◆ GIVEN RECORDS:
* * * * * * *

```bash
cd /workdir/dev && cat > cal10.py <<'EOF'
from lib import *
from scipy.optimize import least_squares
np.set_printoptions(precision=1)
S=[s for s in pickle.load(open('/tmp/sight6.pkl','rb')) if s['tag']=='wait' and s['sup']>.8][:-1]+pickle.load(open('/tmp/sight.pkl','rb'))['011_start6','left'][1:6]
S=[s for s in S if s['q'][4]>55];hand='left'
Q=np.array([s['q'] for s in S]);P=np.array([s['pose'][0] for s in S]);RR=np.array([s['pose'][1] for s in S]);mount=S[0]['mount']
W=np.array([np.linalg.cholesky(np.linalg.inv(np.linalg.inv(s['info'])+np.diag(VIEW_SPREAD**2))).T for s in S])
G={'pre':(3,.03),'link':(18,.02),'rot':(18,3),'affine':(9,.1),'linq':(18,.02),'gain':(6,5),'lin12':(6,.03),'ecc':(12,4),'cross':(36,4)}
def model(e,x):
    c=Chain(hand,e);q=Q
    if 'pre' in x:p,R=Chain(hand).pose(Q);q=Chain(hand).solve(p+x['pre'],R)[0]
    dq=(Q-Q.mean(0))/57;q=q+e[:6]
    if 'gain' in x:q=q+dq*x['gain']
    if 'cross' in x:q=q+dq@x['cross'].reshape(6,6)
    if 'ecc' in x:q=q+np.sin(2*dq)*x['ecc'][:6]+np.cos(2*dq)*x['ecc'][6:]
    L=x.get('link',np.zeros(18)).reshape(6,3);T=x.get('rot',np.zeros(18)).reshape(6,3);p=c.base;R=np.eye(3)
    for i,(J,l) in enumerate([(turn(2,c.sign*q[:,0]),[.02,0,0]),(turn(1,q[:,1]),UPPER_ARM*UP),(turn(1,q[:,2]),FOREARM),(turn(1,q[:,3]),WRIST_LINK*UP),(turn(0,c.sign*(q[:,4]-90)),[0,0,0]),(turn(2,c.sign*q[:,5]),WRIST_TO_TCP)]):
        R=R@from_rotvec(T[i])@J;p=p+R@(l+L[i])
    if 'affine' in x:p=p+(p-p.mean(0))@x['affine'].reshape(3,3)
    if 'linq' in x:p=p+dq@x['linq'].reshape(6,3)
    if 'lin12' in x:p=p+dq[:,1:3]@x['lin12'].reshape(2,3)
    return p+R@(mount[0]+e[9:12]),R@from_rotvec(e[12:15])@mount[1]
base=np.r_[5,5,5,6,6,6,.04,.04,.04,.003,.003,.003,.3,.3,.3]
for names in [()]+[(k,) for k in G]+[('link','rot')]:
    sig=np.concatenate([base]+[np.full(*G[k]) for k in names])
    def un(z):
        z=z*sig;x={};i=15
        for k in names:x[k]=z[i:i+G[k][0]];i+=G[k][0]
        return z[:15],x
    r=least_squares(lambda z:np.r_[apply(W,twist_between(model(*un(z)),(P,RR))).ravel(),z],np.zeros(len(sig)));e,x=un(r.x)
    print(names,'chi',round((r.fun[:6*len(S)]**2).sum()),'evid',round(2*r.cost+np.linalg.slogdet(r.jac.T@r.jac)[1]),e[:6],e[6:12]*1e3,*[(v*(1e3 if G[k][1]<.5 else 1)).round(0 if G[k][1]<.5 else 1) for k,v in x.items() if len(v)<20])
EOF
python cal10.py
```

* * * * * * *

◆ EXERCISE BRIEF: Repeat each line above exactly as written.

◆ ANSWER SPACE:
```bash
cd /workdir/dev && cat > cal10.py <<'EOF'
from lib import *
from scipy.optimize import least_squares
np.set_printoptions(precision=1)
S=[s for s in pickle.load(open('/tmp/sight6.pkl','rb')) if s['tag']=='wait' and s['sup']>.8][:-1]+pickle.load(open('/tmp/sight.pkl','rb'))['011_start6','left'][1:6]
S=[s for s in S if s['q'][4]>55];hand='left'
Q=np.array([s['q'] for s in S]);P=np.array([s['pose'][0] for s in S]);RR=np.array([s['pose'][1] for s in S]);mount=S[0]['mount']
W=np.array([np.linalg.cholesky(np.linalg.inv(np.linalg.inv(s['info'])+np.diag(VIEW_SPREAD**2))).T for s in S])
G={'pre':(3,.03),'link':(18,.02),'rot':(18,3),'affine':(9,.1),'linq':(18,.02),'gain':(6,5),'lin12':(6,.03),'ecc':(12,4),'cross':(36,4)}
def model(e,x):
    c=Chain(hand,e);q=Q
    if 'pre' in x:p,R=Chain(hand).pose(Q);q=Chain(hand).solve(p+x['pre'],R)[0]
    dq=(Q-Q.mean(0))/57;q=q+e[:6]
    if 'gain' in x:q=q+dq*x['gain']
    if 'cross' in x:q=q+dq@x['cross'].reshape(6,6)
    if 'ecc' in x:q=q+np.sin(2*dq)*x['ecc'][:6]+np.cos(2*dq)*x['ecc'][6:]
    L=x.get('link',np.zeros(18)).reshape(6,3);T=x.get('rot',np.zeros(18)).reshape(6,3);p=c.base;R=np.eye(3)
    for i,(J,l) in enumerate([(turn(2,c.sign*q[:,0]),[.02,0,0]),(turn(1,q[:,1]),UPPER_ARM*UP),(turn(1,q[:,2]),FOREARM),(turn(1,q[:,3]),WRIST_LINK*UP),(turn(0,c.sign*(q[:,4]-90)),[0,0,0]),(turn(2,c.sign*q[:,5]),WRIST_TO_TCP)]):
        R=R@from_rotvec(T[i])@J;p=p+R@(l+L[i])
    if 'affine' in x:p=p+(p-p.mean(0))@x['affine'].reshape(3,3)
    if 'linq' in x:p=p+dq@x['linq'].reshape(6,3)
    if 'lin12' in x:p=p+dq[:,1:3]@x['lin12'].reshape(2,3)
    return p+R@(mount[0]+e[9:12]),R@from_rotvec(e[12:15])@mount[1]
base=np.r_[5,5,5,6,6,6,.04,.04,.04,.003,.003,.003,.3,.3,.3]
for names in [()]+[(k,) for k in G]+[('link','rot')]:
    sig=np.concatenate([base]+[np.full(*G[k]) for k in names])
    def un(z):
        z=z*sig;x={};i=15
        for k in names:x[k]=z[i:i+G[k][0]];i+=G[k][0]
        return z[:15],x
    r=least_squares(lambda z:np.r_[apply(W,twist_between(model(*un(z)),(P,RR))).ravel(),z],np.zeros(len(sig)));e,x=un(r.x)
    print(names,'chi',round((r.fun[:6*len(S)]**2).sum()),'evid',round(2*r.cost+np.linalg.slogdet(r.jac.T@r.jac)[1]),e[:6],e[6:12]*1e3,*[(v*(1e3 if G[k][1]<.5 else 1)).round(0 if G[k][1]<.5 else 1) for k,v in x.items() if len(v)<20])
EOF
python cal10.py
```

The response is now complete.